MLIR  19.0.0git
Functions
mlir::OpTrait::util Namespace Reference

Functions

bool getBroadcastedShape (ArrayRef< int64_t > shape1, ArrayRef< int64_t > shape2, SmallVectorImpl< int64_t > &resultShape)
 Returns true and sets resultShape to the broadcasted shape from the two given shapes if they are broadcast compatible. More...
 
bool staticallyKnownBroadcastable (ArrayRef< SmallVector< int64_t, 6 >> shapes)
 Returns true if a broadcast between n shapes is guaranteed to be successful and not result in an error. More...
 
bool staticallyKnownBroadcastable (ArrayRef< int64_t > shape1, ArrayRef< int64_t > shape2)
 
Type getBroadcastedType (Type type1, Type type2, Type elementType=nullptr)
 Returns the result broadcast composition type from the two given types by following NumPy broadcast semantics. More...
 

Function Documentation

◆ getBroadcastedShape()

bool mlir::OpTrait::util::getBroadcastedShape ( ArrayRef< int64_t >  shape1,
ArrayRef< int64_t >  shape2,
SmallVectorImpl< int64_t > &  resultShape 
)

Returns true and sets resultShape to the broadcasted shape from the two given shapes if they are broadcast compatible.

Returns false and clears resultShape otherwise.

The rules for determining the result shape are:

Zip together the dimensions in the two given shapes by prepending the shape with less dimensions with 1s.
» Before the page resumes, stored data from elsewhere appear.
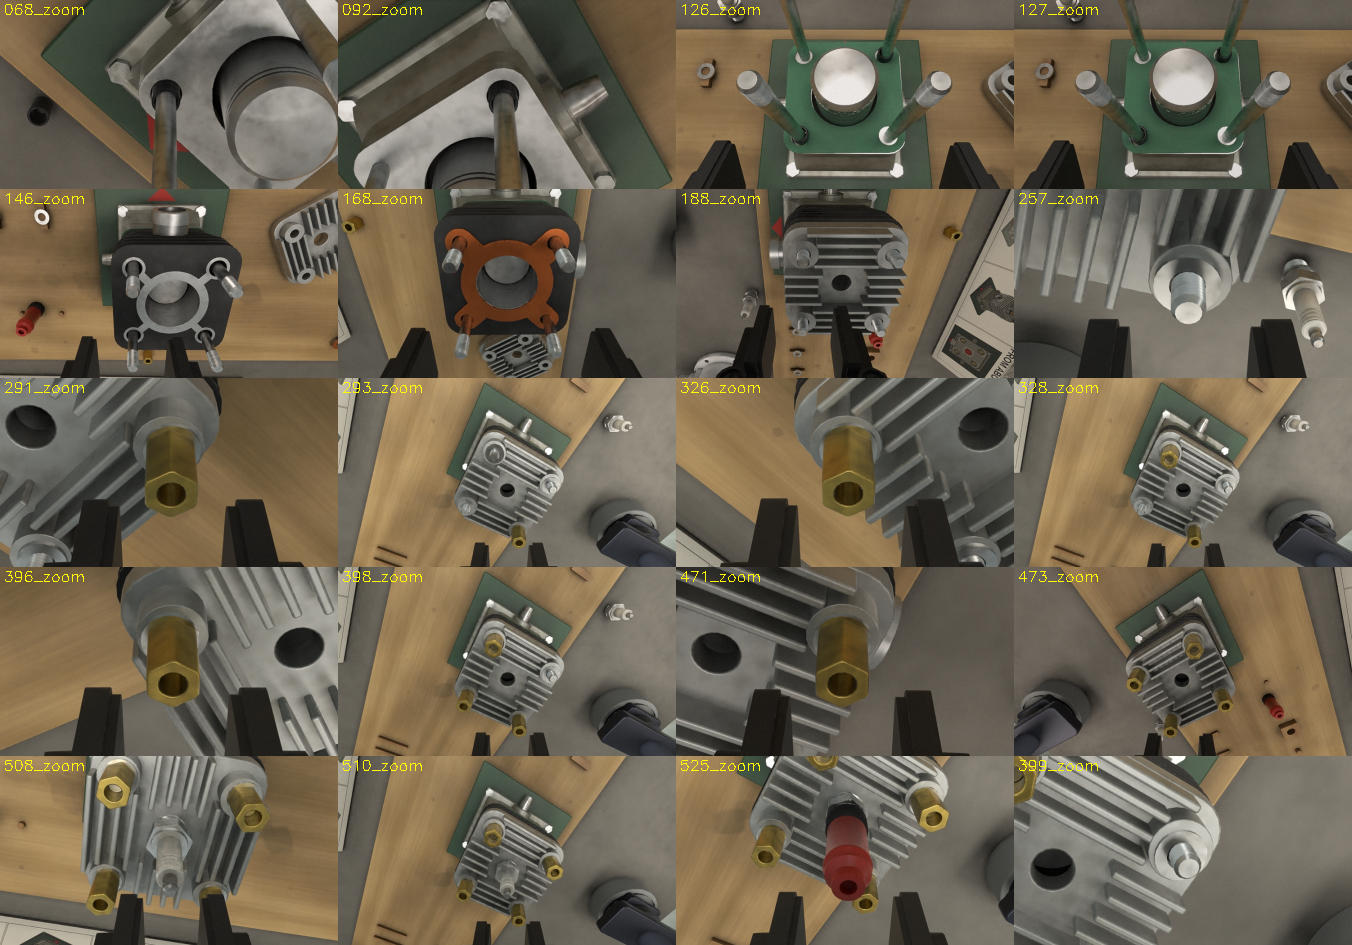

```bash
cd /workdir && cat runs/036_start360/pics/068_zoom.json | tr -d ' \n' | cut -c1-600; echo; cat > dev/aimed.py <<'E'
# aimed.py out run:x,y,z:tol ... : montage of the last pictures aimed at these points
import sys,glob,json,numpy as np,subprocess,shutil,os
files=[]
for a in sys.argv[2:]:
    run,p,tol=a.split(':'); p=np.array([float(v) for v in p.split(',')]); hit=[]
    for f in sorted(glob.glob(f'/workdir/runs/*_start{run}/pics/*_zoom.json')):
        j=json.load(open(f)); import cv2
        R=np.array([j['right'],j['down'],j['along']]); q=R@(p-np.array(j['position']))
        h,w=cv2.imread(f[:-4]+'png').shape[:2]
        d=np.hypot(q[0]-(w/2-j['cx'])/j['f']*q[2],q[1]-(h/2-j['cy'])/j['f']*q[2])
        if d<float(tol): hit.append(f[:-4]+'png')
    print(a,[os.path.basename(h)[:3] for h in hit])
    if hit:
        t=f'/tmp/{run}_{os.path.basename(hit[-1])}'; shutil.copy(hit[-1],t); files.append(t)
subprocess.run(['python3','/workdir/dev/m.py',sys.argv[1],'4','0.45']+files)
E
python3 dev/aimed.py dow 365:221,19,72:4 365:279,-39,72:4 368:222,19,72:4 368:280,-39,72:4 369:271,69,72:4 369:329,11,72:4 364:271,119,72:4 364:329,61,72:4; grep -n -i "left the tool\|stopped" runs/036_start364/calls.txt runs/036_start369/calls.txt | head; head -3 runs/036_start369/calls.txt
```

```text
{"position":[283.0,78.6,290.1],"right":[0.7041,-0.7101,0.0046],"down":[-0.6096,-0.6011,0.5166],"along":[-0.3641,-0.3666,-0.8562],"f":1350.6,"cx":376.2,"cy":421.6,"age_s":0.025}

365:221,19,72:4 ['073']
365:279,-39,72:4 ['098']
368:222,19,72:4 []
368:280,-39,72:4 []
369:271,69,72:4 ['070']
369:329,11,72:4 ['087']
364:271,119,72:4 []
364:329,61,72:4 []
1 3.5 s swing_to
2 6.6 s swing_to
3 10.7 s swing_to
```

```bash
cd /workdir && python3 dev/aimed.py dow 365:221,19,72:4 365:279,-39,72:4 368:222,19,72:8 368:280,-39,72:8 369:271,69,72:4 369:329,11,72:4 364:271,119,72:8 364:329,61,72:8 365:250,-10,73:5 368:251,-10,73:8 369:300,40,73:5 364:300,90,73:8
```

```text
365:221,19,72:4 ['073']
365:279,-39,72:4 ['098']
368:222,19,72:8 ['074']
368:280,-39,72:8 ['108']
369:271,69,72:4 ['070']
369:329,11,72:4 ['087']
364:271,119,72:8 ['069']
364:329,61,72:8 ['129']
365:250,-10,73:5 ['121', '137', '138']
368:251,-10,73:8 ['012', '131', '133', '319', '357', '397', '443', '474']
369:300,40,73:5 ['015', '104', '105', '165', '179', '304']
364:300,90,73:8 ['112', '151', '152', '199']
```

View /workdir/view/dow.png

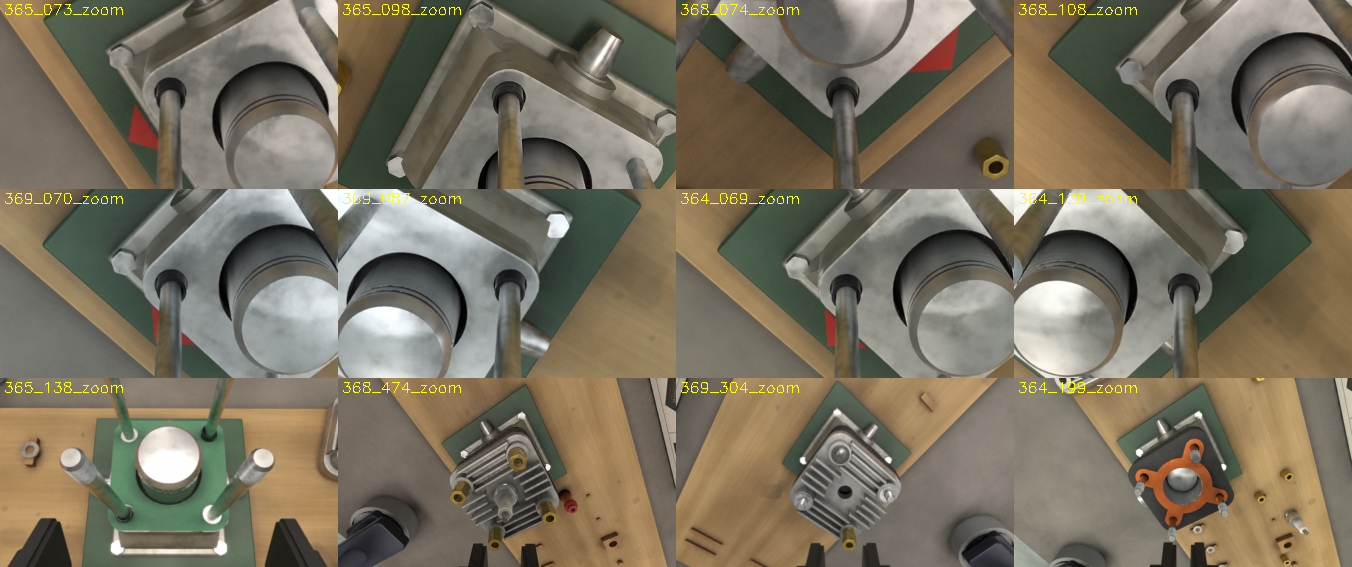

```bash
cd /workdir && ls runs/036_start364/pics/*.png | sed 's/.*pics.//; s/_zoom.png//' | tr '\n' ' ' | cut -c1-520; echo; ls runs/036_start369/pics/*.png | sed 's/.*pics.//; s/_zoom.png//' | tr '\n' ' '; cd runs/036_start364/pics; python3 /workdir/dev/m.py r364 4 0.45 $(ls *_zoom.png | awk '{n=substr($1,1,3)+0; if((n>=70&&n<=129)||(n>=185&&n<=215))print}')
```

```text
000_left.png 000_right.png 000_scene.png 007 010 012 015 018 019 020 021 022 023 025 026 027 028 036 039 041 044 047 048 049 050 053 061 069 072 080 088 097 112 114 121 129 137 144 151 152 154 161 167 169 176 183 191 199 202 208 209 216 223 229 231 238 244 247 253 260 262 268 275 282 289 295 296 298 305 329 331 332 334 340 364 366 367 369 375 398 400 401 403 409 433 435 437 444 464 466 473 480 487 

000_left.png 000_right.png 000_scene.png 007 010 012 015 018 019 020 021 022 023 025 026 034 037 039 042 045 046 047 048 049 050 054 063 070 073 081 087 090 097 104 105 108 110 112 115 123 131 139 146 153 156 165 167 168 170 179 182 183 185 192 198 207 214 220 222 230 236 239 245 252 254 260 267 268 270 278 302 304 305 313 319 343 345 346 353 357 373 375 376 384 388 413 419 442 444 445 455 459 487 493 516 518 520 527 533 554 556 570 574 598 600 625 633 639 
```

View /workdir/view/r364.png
For each dimension pair, deduces the result dimension according to the following order:

  • If there are unknown dimensions, follows the TensorFlow behavior:
    • If either dimension is greater than 1, we assume that the program is correct, and the other dimension will be broadcast to match it.
    • If either dimension is 1, the other dimension is the result.
    • Otherwise, the result dimension is unknown dimension.
  • If one of the dimension is 1, the other dimension is the result.
  • If two dimensions are the same, that's the result.
  • Otherwise, incompatible shape.

Definition at line 60 of file Traits.cpp.

References copy().

Referenced by getBroadcastedType().

◆ getBroadcastedType()

Type mlir::OpTrait::util::getBroadcastedType ( Type  type1,
Type  type2,
Type  elementType = nullptr 
)

Returns the result broadcast composition type from the two given types by following NumPy broadcast semantics.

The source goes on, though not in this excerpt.